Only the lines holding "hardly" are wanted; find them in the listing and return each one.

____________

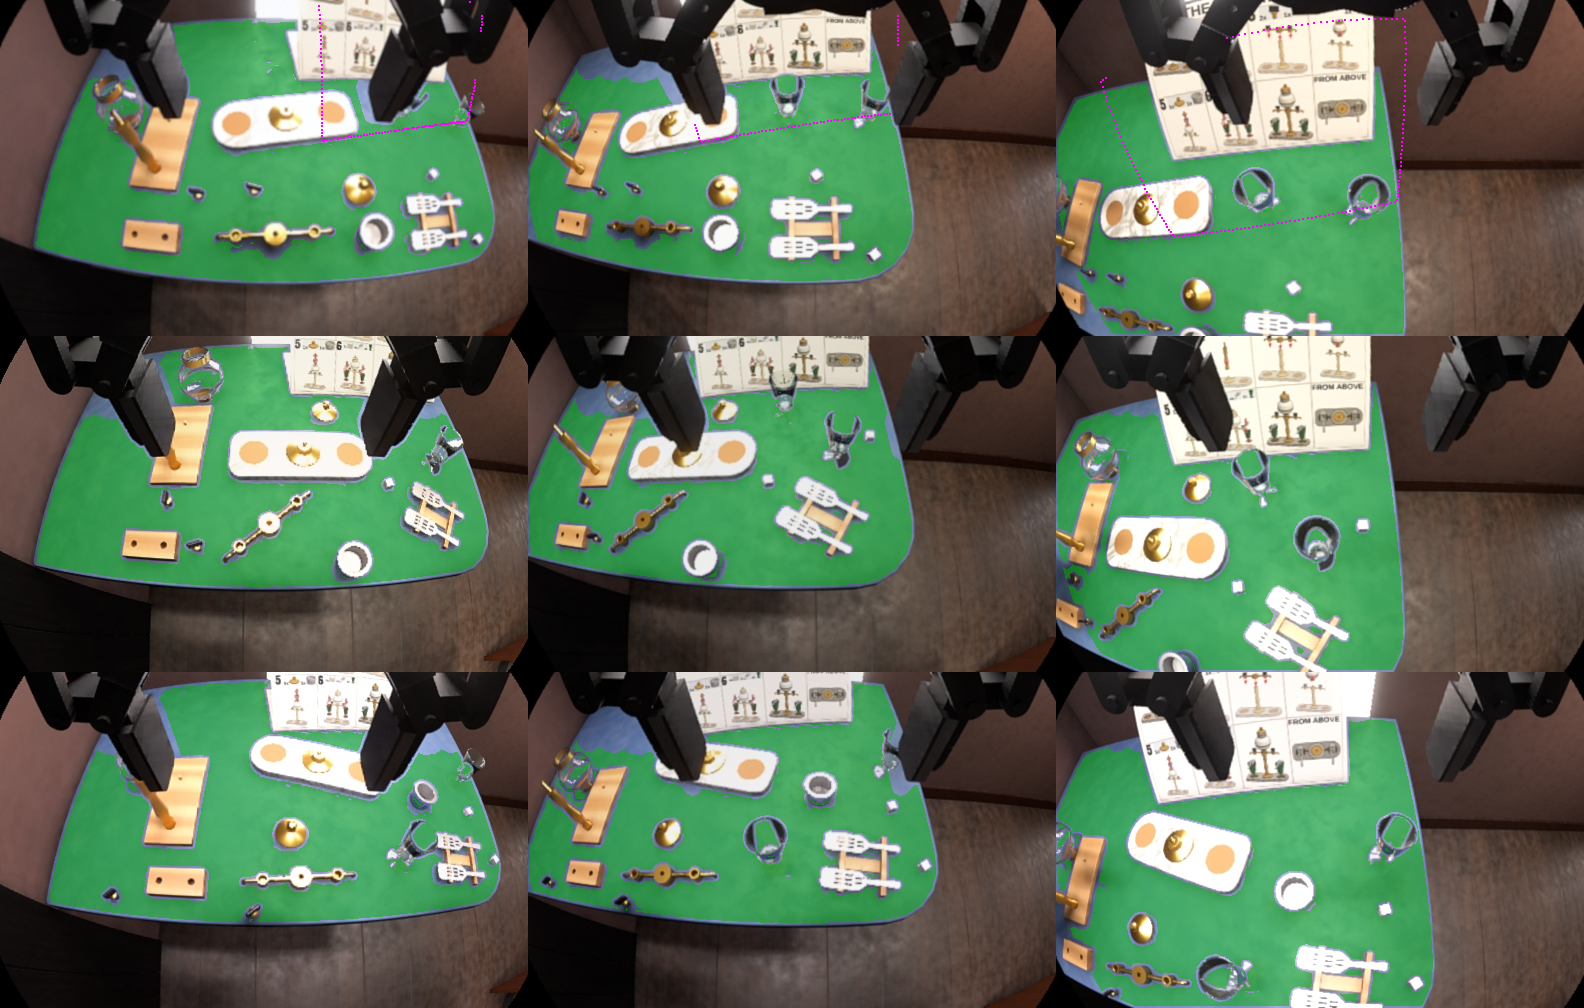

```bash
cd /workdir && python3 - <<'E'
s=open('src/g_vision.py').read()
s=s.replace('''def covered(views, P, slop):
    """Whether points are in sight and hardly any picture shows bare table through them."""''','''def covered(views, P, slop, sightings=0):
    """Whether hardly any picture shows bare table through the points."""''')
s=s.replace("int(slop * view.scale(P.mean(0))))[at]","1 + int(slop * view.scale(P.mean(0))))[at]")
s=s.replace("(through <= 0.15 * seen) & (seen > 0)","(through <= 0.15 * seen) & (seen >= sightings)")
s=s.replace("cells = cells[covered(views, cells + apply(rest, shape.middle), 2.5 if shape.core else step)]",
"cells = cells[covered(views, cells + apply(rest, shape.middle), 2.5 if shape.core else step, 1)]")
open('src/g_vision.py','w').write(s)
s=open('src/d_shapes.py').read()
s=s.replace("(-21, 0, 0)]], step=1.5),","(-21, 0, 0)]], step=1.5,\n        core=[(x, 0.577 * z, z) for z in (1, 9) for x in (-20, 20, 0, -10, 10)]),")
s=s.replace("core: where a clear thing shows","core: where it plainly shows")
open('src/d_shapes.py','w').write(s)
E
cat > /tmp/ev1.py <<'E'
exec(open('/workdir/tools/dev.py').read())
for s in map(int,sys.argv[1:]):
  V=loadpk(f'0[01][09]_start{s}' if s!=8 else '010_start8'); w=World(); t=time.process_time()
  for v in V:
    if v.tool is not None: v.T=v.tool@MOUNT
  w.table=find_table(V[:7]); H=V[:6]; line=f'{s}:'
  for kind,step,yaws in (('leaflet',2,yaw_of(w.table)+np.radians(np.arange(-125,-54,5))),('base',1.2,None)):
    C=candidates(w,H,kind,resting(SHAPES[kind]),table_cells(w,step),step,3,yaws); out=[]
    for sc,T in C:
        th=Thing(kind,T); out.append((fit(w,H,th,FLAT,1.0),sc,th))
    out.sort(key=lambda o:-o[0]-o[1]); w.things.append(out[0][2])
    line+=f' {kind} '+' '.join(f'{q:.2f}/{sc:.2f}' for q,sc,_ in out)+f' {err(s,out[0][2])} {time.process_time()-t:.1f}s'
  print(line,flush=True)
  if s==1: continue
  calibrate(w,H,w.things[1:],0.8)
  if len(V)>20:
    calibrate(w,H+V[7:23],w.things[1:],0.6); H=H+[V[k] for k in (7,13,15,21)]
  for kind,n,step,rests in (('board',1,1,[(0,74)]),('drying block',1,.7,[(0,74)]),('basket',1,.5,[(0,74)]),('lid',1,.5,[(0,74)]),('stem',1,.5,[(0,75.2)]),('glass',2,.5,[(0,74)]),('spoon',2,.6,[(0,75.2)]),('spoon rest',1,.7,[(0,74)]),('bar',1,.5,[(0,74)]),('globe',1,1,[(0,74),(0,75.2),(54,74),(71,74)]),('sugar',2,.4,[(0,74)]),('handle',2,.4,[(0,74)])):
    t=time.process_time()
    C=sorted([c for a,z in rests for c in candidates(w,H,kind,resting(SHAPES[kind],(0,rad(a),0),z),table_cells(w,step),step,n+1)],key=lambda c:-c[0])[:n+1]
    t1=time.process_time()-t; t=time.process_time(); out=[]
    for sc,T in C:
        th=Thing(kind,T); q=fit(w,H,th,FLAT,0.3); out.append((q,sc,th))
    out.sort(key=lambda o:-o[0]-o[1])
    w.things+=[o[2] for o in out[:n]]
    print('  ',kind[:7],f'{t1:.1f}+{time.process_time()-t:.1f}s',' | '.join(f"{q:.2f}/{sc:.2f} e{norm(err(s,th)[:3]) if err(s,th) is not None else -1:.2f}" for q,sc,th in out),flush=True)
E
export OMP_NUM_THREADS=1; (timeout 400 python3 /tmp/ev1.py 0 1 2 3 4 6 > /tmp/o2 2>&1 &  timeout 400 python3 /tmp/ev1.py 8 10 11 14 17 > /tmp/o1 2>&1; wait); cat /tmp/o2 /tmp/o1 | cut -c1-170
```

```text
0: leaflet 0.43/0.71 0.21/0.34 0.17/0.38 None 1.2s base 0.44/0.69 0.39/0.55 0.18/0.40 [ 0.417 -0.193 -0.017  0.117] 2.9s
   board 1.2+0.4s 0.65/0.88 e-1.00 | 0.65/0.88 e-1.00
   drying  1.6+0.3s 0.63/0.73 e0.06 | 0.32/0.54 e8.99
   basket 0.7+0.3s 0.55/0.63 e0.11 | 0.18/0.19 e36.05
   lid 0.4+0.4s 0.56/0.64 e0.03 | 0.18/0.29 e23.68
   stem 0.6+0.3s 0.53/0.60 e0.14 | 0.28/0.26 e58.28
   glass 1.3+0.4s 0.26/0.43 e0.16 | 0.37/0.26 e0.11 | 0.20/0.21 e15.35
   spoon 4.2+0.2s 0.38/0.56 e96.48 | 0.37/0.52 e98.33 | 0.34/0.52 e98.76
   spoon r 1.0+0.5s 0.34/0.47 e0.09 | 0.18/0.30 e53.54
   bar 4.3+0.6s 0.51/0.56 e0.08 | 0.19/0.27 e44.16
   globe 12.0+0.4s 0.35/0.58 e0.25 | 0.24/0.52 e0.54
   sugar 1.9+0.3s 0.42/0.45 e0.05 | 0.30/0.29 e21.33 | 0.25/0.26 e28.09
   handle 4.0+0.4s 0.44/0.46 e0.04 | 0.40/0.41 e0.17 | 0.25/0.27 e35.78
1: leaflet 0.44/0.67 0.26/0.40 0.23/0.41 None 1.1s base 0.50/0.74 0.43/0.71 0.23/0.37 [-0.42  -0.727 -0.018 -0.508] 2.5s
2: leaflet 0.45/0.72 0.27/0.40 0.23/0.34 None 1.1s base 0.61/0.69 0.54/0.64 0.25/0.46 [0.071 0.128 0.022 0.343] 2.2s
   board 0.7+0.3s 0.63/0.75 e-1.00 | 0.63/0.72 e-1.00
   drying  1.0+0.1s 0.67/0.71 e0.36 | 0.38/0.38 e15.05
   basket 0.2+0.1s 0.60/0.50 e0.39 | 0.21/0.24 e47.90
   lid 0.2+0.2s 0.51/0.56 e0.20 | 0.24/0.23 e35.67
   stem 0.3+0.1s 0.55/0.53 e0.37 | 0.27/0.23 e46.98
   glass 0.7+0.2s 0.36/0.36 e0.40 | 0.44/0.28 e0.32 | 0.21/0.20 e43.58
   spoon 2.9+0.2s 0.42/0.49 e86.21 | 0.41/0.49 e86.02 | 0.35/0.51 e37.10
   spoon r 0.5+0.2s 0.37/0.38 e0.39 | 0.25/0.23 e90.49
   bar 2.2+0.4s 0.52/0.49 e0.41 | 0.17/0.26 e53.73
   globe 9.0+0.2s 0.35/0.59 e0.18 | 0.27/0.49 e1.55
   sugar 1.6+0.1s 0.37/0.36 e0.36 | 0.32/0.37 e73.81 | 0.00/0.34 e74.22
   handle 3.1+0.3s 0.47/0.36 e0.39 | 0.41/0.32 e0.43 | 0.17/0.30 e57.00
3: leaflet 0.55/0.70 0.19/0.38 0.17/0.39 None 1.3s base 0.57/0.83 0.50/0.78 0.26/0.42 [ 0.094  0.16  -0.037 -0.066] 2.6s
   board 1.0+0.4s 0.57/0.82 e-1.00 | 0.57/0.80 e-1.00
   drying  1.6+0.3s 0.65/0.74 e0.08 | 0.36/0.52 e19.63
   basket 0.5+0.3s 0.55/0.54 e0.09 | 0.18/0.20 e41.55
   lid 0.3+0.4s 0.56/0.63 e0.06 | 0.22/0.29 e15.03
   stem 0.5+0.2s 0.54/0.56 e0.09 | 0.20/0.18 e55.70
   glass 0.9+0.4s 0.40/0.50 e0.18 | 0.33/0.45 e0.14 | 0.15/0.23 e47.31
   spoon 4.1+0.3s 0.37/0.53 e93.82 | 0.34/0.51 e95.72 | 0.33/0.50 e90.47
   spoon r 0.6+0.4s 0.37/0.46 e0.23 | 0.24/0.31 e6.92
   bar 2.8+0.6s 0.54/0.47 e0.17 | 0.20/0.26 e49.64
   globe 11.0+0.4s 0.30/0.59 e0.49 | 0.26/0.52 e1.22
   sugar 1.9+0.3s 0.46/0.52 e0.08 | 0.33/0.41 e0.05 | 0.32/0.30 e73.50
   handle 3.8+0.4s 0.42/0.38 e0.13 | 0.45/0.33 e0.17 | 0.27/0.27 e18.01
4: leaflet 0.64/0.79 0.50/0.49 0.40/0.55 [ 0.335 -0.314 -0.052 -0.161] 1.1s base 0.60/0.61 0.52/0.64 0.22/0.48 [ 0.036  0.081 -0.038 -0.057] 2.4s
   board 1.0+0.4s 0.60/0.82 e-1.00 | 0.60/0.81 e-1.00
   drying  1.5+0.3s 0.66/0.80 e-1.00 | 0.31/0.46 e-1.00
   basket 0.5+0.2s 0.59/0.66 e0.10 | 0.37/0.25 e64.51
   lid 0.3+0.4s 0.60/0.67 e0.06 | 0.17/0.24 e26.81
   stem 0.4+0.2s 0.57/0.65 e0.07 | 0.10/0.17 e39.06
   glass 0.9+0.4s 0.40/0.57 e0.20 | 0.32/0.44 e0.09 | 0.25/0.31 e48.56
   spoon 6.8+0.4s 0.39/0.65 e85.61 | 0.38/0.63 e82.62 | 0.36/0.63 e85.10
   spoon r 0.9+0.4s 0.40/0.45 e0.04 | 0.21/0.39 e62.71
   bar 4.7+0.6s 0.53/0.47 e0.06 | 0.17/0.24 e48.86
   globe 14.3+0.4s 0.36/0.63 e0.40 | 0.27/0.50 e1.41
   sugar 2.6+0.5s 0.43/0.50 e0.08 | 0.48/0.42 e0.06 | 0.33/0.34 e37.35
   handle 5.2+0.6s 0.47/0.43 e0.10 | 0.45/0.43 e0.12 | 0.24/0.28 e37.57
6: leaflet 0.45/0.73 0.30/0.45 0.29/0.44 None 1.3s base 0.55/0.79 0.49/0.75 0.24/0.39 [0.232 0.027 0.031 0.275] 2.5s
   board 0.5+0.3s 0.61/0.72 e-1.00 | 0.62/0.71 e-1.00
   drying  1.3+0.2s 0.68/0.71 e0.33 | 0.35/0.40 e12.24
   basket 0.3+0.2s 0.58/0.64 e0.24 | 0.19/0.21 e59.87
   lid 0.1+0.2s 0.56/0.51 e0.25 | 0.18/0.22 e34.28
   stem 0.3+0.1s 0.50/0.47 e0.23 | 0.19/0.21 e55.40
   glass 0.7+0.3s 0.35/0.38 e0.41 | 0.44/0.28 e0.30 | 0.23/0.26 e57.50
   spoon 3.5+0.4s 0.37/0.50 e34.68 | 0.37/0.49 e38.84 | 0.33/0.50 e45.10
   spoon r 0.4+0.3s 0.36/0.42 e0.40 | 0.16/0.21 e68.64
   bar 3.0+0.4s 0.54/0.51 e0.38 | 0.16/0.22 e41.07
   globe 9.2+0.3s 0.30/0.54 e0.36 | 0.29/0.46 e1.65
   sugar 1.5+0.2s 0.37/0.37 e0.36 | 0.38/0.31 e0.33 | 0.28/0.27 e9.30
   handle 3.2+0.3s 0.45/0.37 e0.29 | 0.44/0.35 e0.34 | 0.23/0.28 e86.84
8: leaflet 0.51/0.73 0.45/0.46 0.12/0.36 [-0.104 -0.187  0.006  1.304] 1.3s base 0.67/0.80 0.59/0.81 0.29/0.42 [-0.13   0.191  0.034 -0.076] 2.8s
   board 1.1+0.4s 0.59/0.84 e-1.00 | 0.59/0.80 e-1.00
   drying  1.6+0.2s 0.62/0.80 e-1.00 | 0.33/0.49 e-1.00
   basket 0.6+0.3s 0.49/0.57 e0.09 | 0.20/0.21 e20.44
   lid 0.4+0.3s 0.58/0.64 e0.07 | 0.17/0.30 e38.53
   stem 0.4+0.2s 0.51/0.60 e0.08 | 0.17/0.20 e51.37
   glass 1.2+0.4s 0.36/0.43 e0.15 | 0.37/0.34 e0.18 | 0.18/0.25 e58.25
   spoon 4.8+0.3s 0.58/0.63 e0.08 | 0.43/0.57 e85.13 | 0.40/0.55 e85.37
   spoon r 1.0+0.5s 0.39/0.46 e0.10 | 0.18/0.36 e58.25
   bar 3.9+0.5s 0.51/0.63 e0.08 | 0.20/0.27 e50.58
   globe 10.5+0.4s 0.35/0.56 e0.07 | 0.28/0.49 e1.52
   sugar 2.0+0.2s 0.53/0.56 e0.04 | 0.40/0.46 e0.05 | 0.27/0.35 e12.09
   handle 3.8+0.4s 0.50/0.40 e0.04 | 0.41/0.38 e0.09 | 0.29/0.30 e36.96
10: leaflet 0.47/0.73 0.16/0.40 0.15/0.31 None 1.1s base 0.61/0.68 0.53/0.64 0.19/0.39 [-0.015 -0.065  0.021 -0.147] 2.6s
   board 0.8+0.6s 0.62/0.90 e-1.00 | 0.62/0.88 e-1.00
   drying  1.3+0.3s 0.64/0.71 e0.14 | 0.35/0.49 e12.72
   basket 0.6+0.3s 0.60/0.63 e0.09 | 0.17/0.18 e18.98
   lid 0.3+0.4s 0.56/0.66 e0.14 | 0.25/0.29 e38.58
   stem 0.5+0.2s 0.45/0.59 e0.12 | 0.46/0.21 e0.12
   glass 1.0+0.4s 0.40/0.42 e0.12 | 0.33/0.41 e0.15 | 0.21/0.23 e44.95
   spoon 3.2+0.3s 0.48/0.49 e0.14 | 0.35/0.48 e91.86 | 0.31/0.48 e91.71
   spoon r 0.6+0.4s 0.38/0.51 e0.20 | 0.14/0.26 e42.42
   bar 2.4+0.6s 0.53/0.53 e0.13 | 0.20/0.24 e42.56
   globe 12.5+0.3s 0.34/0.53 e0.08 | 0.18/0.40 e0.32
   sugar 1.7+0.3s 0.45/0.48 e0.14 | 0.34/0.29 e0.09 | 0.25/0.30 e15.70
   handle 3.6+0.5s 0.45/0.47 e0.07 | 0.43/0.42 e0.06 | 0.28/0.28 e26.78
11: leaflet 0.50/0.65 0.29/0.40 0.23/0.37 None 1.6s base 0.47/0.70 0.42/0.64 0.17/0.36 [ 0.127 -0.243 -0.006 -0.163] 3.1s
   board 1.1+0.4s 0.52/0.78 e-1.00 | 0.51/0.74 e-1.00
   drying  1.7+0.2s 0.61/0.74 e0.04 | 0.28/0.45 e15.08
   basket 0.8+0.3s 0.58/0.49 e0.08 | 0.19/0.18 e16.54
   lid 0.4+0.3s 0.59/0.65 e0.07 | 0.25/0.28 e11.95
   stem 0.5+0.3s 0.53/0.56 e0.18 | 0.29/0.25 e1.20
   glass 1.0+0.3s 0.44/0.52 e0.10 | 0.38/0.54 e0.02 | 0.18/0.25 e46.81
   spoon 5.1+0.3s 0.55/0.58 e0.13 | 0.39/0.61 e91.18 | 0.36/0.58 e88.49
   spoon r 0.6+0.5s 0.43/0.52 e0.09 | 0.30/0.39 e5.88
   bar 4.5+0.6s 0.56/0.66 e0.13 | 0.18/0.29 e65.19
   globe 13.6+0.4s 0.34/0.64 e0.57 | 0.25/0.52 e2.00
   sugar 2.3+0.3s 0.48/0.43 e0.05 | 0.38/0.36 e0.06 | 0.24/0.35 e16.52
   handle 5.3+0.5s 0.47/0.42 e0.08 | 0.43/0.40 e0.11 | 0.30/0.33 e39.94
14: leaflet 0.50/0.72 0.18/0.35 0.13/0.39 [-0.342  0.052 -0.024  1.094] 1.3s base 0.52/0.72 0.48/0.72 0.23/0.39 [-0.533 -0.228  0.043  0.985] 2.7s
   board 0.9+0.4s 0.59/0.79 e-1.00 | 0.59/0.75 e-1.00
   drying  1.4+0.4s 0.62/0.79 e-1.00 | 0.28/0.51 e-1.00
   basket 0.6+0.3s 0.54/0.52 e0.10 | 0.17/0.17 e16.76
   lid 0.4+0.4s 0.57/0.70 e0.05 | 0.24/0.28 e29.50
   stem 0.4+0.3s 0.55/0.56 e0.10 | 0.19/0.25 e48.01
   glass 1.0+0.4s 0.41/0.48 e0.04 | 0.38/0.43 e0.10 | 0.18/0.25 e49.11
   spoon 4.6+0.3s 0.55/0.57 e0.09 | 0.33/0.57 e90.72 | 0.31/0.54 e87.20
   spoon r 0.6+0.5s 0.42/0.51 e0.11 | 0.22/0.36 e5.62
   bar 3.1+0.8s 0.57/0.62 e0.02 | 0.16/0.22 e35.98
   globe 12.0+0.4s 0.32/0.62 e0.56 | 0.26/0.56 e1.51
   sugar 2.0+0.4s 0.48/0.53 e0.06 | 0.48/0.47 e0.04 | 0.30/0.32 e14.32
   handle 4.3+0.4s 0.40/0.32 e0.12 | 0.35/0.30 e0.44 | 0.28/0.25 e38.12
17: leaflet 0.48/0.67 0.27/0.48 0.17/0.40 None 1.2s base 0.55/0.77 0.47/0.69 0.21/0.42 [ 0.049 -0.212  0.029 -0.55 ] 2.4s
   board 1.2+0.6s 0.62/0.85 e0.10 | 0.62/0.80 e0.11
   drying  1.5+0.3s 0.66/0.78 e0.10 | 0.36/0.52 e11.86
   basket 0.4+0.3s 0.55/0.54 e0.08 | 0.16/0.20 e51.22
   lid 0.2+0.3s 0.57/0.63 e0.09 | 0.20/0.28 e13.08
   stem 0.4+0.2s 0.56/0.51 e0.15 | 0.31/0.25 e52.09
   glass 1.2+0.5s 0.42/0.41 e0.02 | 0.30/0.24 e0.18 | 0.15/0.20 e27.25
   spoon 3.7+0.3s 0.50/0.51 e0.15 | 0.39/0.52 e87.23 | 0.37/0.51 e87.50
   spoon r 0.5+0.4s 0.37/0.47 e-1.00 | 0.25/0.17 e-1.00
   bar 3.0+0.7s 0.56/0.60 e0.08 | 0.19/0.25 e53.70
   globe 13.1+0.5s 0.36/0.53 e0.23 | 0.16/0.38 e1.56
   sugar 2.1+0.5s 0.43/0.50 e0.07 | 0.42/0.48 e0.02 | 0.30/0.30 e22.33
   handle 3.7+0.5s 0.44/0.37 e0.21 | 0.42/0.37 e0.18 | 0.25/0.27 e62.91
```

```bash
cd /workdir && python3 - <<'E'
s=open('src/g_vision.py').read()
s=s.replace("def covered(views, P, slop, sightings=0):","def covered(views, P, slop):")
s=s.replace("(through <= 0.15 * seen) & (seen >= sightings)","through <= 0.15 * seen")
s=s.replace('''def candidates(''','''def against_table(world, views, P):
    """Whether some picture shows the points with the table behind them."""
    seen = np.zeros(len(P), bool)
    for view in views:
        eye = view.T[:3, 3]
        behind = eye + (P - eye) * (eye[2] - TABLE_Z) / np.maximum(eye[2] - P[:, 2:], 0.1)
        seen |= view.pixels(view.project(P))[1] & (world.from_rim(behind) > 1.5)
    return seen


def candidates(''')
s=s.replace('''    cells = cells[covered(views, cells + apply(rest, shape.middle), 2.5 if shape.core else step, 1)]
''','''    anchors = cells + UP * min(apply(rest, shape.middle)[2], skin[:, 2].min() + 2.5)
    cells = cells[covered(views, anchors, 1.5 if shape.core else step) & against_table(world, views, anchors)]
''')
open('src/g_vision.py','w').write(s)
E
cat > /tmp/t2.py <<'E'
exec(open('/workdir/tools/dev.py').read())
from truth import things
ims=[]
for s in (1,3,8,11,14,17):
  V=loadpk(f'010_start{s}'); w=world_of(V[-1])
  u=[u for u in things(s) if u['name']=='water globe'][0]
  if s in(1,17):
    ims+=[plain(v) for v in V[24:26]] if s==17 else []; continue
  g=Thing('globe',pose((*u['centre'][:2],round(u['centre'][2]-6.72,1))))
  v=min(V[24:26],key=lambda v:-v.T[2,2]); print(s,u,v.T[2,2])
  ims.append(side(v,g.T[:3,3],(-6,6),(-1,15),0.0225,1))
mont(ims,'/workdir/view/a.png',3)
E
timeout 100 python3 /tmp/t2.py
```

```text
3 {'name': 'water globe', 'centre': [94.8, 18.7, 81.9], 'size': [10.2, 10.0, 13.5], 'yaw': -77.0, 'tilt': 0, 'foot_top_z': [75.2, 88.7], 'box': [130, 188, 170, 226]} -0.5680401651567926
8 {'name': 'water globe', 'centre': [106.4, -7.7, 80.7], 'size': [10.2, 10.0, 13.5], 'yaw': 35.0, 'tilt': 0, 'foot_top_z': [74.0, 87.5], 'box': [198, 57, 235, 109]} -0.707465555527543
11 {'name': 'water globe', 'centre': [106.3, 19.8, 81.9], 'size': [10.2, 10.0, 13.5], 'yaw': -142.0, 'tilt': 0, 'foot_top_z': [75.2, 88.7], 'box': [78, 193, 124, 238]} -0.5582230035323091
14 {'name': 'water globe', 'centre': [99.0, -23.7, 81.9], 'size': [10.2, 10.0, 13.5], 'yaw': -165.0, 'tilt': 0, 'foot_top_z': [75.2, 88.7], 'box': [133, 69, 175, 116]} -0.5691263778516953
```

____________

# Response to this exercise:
    """Whether points are in sight and hardly any picture shows bare table through them."""''','''def covered(views, P, slop, sightings=0):
    """Whether hardly any picture shows bare table through the points."""''')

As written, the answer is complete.